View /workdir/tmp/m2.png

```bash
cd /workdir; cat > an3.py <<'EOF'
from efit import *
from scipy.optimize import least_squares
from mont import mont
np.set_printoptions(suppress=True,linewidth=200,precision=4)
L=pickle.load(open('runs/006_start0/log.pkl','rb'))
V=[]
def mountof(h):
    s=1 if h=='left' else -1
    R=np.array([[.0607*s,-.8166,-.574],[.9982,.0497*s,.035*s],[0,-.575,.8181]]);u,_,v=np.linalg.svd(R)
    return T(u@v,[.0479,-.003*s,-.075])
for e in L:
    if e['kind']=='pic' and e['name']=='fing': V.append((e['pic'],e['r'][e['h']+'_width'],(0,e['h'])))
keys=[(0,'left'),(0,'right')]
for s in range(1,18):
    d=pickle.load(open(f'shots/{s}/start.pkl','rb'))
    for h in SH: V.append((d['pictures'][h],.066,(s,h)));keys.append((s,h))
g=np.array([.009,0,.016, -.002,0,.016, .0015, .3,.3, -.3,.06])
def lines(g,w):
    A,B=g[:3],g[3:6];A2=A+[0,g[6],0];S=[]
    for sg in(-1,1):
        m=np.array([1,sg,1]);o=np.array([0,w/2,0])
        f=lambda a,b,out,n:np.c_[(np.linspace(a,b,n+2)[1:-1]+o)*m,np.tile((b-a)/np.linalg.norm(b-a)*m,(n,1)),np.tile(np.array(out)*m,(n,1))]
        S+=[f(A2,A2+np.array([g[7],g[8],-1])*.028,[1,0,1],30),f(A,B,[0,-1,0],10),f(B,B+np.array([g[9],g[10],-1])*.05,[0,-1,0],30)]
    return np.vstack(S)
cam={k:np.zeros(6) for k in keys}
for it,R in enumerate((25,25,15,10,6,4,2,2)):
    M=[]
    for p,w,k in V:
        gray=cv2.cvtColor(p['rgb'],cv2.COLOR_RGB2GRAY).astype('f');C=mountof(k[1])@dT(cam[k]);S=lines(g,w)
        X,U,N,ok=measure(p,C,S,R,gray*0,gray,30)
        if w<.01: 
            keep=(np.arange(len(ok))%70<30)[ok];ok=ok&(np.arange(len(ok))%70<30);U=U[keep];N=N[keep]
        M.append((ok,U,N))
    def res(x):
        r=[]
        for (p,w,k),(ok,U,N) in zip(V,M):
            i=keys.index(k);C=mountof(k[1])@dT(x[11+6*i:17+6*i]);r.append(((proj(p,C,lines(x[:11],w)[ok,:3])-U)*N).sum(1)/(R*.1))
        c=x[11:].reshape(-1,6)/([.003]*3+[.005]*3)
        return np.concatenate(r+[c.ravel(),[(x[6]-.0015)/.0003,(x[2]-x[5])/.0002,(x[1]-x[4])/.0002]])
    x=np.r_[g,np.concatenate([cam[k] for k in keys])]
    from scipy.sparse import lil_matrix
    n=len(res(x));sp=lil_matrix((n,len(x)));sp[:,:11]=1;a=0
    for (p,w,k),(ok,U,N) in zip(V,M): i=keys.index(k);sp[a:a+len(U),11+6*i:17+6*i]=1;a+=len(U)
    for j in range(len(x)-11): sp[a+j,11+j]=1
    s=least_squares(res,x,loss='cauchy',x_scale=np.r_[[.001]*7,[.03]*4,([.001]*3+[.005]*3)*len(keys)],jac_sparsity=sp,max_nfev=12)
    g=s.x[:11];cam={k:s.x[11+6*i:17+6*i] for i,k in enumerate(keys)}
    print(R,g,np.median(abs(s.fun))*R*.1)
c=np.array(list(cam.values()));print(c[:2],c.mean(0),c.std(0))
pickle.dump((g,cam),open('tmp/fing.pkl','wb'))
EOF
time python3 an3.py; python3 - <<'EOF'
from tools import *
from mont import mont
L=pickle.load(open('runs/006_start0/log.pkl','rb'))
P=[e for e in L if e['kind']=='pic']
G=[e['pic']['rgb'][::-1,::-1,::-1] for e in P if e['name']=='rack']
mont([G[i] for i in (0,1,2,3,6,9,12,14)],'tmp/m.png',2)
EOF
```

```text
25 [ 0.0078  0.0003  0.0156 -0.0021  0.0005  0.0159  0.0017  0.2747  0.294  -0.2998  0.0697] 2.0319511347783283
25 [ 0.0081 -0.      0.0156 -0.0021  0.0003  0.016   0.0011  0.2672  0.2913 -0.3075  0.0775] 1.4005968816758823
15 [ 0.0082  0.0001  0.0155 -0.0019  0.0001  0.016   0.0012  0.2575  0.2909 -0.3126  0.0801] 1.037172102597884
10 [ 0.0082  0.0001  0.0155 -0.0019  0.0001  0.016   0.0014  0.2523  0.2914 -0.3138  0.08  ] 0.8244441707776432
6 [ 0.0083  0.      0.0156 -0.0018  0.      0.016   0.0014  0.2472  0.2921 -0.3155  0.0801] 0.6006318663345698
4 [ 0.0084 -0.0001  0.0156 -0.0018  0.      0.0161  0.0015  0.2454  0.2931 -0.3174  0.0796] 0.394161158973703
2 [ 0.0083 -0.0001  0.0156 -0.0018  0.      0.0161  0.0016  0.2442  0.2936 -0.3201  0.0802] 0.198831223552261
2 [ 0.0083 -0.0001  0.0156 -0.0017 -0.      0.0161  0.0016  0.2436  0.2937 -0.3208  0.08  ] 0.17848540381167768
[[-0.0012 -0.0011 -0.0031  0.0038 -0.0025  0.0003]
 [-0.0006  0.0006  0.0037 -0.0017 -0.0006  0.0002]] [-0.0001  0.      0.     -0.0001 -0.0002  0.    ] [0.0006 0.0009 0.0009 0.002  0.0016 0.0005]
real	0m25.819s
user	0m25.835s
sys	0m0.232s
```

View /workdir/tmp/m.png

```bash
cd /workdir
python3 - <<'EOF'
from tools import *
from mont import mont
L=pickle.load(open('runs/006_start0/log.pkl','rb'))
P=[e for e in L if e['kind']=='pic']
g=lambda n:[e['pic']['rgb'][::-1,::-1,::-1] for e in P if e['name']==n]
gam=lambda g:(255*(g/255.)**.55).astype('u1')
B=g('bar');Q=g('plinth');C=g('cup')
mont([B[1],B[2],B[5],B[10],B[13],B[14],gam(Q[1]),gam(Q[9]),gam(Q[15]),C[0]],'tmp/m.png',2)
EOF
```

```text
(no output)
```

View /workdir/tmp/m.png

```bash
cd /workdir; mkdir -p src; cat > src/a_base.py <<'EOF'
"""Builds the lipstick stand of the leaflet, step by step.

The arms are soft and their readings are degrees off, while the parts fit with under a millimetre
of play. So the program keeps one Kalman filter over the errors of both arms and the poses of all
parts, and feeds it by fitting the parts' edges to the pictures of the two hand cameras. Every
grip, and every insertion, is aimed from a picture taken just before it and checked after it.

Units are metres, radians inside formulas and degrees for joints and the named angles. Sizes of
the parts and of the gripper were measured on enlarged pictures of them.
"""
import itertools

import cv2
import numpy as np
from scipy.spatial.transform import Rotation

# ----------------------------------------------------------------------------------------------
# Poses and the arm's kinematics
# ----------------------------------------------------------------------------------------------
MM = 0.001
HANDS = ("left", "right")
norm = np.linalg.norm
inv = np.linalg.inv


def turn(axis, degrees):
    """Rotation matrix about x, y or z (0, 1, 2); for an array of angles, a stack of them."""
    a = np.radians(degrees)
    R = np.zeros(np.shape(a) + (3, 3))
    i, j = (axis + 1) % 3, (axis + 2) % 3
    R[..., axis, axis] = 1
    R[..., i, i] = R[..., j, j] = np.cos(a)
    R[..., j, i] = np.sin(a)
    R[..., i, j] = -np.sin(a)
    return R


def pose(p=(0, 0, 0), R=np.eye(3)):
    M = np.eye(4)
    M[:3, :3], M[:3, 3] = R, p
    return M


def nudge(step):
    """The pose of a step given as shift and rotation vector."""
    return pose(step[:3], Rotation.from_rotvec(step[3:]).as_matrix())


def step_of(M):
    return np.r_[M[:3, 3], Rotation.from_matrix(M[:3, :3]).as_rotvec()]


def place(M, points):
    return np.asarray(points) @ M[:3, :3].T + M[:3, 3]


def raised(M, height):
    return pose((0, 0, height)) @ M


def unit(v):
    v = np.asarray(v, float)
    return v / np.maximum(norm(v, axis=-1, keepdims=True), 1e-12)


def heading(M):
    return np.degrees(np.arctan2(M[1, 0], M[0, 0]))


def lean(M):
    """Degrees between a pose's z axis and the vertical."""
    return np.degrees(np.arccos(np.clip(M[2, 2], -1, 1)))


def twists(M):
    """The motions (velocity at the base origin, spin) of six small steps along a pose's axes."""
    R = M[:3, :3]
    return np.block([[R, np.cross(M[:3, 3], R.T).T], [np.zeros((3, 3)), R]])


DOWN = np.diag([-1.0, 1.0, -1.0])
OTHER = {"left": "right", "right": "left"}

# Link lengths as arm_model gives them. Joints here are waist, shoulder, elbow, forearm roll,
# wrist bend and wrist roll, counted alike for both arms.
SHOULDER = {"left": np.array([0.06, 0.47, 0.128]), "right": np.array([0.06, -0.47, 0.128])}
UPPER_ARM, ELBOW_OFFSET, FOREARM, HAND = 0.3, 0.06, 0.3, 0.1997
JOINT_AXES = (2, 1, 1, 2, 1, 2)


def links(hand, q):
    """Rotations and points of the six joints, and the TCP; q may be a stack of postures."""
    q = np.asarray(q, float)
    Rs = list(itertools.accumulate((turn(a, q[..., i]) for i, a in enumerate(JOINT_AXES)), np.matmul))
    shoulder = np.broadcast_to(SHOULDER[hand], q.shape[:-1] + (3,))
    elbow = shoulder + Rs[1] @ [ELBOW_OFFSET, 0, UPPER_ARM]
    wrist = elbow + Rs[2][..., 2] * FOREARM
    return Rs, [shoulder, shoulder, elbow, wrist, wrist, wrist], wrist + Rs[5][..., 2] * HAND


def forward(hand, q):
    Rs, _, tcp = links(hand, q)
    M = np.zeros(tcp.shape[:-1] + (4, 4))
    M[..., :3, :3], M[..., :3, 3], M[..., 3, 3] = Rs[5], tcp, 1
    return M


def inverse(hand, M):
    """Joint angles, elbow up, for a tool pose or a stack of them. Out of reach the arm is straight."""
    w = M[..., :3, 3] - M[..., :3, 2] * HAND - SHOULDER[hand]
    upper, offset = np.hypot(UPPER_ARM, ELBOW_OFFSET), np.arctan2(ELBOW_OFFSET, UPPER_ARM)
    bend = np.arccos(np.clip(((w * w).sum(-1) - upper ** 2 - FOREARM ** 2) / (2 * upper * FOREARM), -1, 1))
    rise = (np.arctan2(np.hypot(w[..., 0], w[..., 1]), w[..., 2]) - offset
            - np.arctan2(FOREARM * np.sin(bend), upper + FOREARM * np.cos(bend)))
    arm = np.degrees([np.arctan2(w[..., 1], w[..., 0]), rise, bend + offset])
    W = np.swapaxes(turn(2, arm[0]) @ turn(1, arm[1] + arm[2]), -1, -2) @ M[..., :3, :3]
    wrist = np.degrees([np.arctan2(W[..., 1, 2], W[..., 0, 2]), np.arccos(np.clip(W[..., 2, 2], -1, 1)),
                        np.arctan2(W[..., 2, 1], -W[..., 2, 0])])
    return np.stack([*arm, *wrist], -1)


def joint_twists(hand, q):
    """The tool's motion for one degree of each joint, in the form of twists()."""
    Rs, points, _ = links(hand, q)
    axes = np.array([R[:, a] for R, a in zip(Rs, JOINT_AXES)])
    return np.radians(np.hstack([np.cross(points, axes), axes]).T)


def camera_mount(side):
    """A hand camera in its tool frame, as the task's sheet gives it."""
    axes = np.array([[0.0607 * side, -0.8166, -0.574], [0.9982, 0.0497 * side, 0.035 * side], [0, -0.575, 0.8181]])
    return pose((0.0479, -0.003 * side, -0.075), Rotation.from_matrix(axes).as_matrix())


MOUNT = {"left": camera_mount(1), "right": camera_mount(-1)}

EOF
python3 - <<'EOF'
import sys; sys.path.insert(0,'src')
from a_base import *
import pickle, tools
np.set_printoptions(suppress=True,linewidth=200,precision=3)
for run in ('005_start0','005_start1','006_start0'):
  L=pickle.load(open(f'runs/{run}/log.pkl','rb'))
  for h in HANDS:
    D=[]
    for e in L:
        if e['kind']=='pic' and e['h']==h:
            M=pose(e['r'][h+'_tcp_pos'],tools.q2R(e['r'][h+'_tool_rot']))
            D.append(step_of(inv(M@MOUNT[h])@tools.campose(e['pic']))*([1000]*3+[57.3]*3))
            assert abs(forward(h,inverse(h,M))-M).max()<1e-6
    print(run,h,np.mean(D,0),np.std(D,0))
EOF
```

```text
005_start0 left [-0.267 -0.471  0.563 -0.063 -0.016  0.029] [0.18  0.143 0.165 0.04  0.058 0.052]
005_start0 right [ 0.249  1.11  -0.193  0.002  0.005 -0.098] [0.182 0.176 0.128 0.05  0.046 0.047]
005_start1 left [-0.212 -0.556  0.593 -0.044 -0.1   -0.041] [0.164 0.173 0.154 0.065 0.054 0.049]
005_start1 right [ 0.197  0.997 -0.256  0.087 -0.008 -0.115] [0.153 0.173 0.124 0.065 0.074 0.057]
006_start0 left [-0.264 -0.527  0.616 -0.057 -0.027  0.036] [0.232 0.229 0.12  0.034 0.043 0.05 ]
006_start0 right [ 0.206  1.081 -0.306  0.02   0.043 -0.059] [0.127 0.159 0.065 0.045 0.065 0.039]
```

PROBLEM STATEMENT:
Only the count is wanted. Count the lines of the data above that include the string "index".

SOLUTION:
2